On this date in 1847, Maria Mitchell, a 31-year-old Nantucket, MA librarian who was fascinated with astronomy, climbed to her family’s rooftop and scanned the sky with a two-inch reflecting telescope. According to a profile of her on the American Physical Society website, she noticed a small blurry streak, and guessed immediately that it might be a comet. Mitchell carefully recorded the object’s position and continued to observe it to verify her hunch. International astronomical officials initially credited the comet’s discovery to an Italian astronomer, Francesco DiVico, who was the first to report seeing it in Europe, two days after Mitchell did. But when they learned of her report, she got the proper recognition, and the object was designated Comet Mitchell (C/1847 T1) in her honor. (Here’s a picture of it.)
Mitchell gained such international renown that the King of Denmark awarded her a medal. Mitchell, an alumnus of Cyrus Peirce’s School for Young Ladies who was largely self-taught in the sciences, went on to become a professor at Vassar College and America’s first professional woman astronomer. She was also the first woman elected to the American Academy of Arts and Sciences, the American Association for the Advancement of Sciences, and the American Philosophical Society. The Lunar crater Mitchell, which you can see in this photo, is named for her.

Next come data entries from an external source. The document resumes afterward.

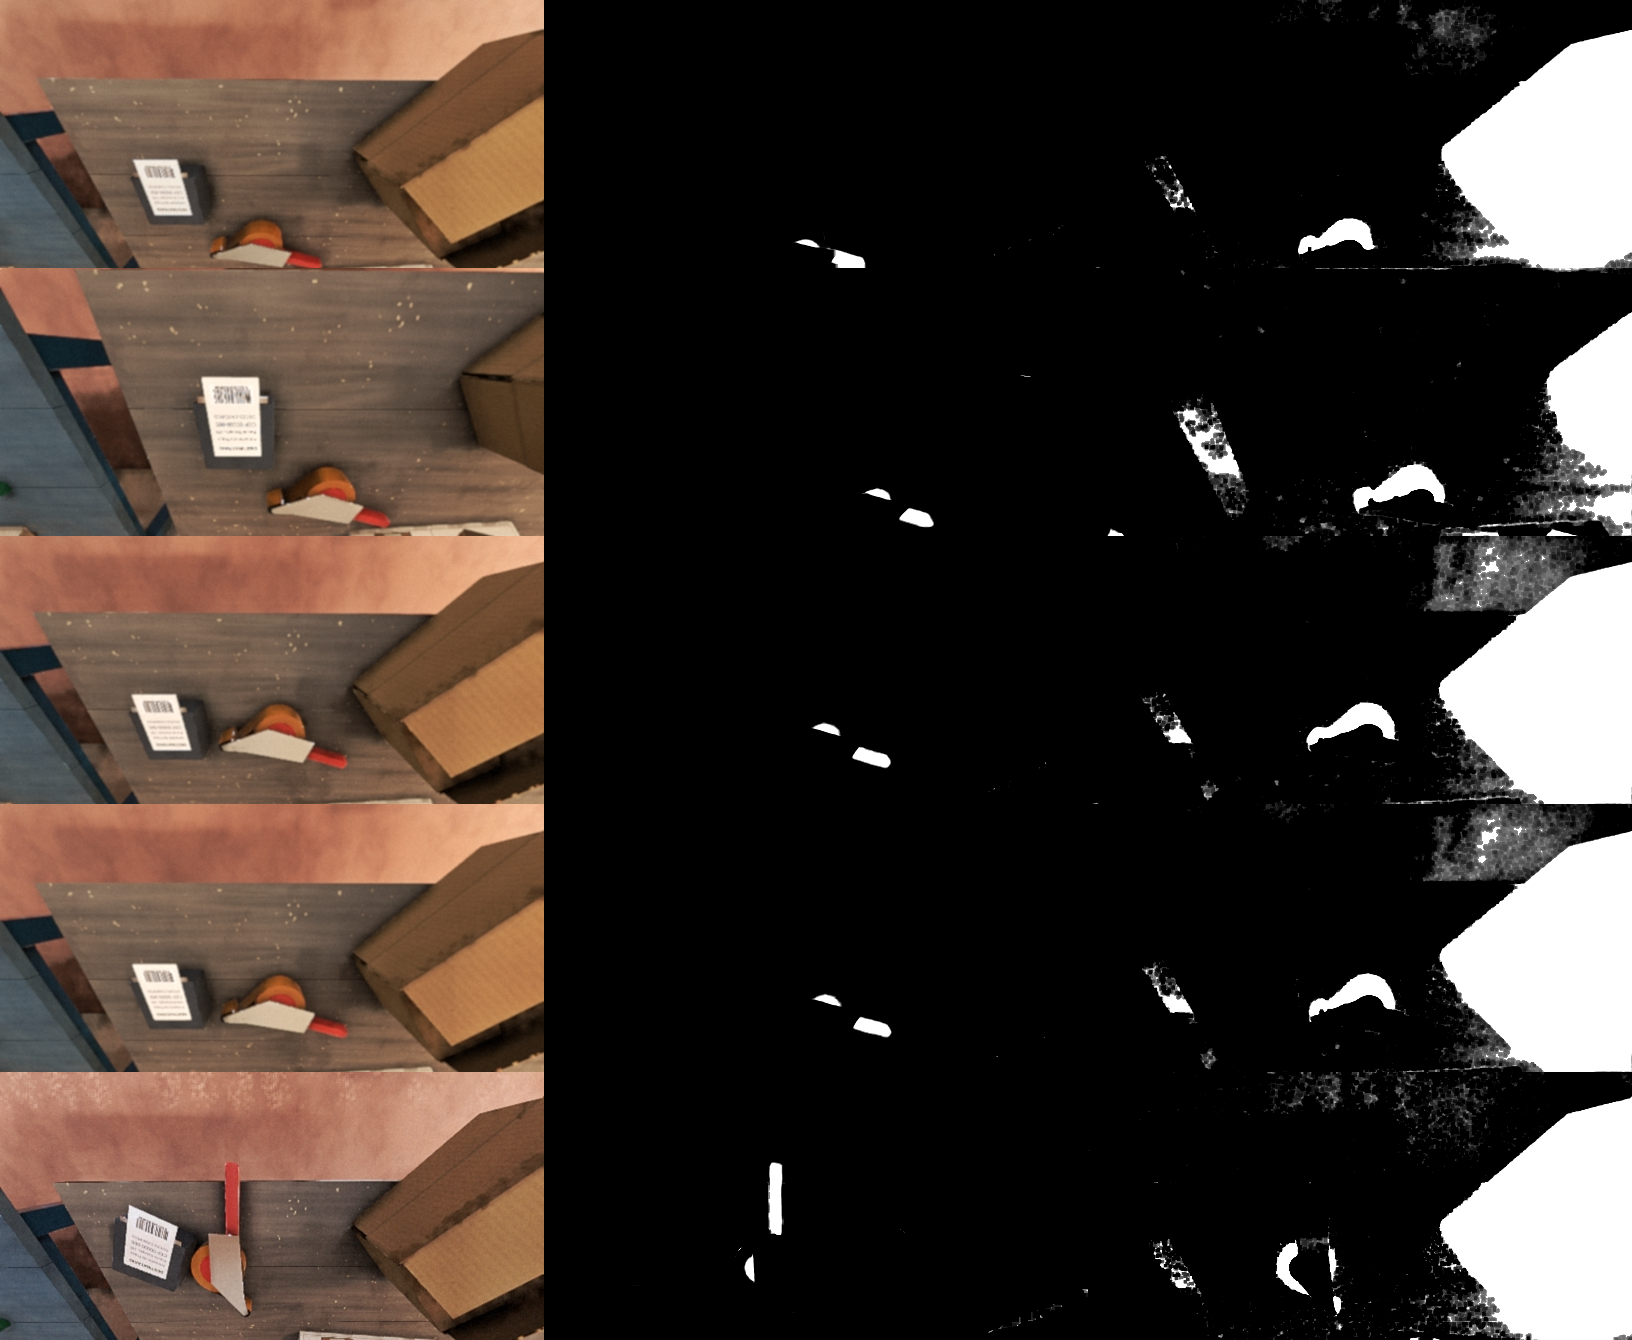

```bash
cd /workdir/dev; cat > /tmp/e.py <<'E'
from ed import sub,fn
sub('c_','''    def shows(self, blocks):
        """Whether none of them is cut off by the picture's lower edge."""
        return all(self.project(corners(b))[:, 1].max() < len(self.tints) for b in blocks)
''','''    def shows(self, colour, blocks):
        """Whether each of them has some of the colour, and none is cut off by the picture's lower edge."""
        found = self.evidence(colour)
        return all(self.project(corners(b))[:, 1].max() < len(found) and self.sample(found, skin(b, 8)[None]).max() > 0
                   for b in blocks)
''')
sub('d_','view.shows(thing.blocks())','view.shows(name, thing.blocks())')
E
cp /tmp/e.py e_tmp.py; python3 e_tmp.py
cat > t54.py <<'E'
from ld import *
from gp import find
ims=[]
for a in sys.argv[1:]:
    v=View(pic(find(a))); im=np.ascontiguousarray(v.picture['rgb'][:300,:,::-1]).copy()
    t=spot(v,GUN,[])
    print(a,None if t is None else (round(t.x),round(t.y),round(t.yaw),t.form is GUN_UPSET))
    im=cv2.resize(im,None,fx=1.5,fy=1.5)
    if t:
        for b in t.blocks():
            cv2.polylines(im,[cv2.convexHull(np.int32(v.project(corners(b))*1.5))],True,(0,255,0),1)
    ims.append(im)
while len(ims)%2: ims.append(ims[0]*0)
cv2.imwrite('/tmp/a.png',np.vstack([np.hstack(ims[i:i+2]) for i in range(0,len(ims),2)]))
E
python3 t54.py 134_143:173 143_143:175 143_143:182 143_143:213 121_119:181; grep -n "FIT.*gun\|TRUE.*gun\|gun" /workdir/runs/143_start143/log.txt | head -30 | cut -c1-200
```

Mitchell also made an important contribution as an advocate of women in the sciences. As a Mitchell biography by Beatrice Gormley notes, used astronomy to teach her Vassar students not just about the heavens, but to think independently. “Until women throw off this reverence for authority, they will not develop,” she said. “But when they come to truth through their investigations, when doubt leads them to discovery, the truth they get will be theirs.”